Пройдя до лаборатории, прочел вывеску: Отраслевая лаборатория электровакуумных приборов. Я несколько раз подумал: «Мне сюда сначала, потом в техникум». Петр тщательно вытер ноги о коврик и отворил дверь. Опять охрана.
– Что хотел, парень?
– Мне бы с товарищем Авдеевым поговорить, я сплав сделал для ножек, новый.
– Нет у нас никакого Авдеева. Ой, стой, Вальку, что ли, ищешь?
– Да, – тихо произнес Петр, упорно думая о том, кто такой Валька Авдеев и почему он поперся в такую даль непонятно зачем.
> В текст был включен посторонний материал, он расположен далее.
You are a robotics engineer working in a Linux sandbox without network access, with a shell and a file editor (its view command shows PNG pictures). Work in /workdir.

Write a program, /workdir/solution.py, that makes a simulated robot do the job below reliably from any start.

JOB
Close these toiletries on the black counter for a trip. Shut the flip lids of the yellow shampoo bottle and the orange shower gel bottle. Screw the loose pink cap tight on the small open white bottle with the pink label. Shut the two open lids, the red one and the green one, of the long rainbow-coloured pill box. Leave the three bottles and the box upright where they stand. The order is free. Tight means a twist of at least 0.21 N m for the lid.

– Я зараз позвоню, он в последнее время реже стал бывать, а ты там у проходной постой, через пятнадцать минут гудок будет, я передам ему, что ты его ждешь.
Петр вышел, выбил папиросу из пачки и закурил, мысленно недоумевая: зачем все это? Пришлось думать на эту же тему и успокаивать разволновавшегося «клиента». Одной папироской не обошлось. Во рту уже было кисло от курева. Подошел круглолицый молодой парень, на вид – инженер, в костюме-тройке и в шляпе.
– Вы меня ждете, что ли?
– Товарищ Авдеев?
– Да, мастер Авдеев.
– Вот. – Петр протянул молодому человеку плашку с впаянными проводами. Порылся в кармане, достал оттуда моток проволоки и оставшиеся слитки. Один из слитков сунул в карман, затем залез в сумку и вытащил нарисованные схемы пальчиковых и стерженьковых ламп. – Это формула сплава, лучше всего делать в вакуумной печи, так как в индукционной много графита сгорает, наружную часть лудить или серебрить. Я пошел.
– Ты куда?!
– Домой. Есть хочется. – И он побежал к подходящему трамваю. Быстро сунув все в карман, за ним побежал и Авдеев. На следующей остановке в трамвай завалит толпа работяг, а так можно успеть даже сесть.
– Давай сюда, садись.
– Сгонят, молодой, скажут, постоишь.
– Садись-садись. Так ты предлагаешь делать такие цоколи? А держаться как при тряске будут?
– Пружинку сверху одевать.
– Понятно! Нагревать пробовал? Сопротивление замерял?
– Иначе бы не приехал в такую даль, да сразу после экзамена, я десятый класс закончил. Все проверено, коэффициенты расширения одинаковые.
– Ты даешь! Ты понимаешь, что это значит?
– Конечно, но я сегодня получил повестку и уезжаю в летное училище, поэтому и приехал.
– Зовут-то тебя как?
– Петром.
Подошедший кондуктор получил от мастера Авдеева деньги на два билета. Мастер – это тебе не ученик школы! Работяги даже не понукали «молодого» уступить место, так как видели, что мастер с пацаном обсуждают чертеж каких-то ламп. Ехали тут те люди, которые эти лампы делают.
– Здесь? Слюда, в ней отверстия, на катоде, он – прямого накала, наносится напыление карбонатов стронция, бария и кальция. В момент откачки катод должен быть нагрет, тогда пойдет разложение карбонатов на окислы этих металлов и углекислоту, которая удалится в процессе откачки. То же самое можно делать и с косвенными катодами.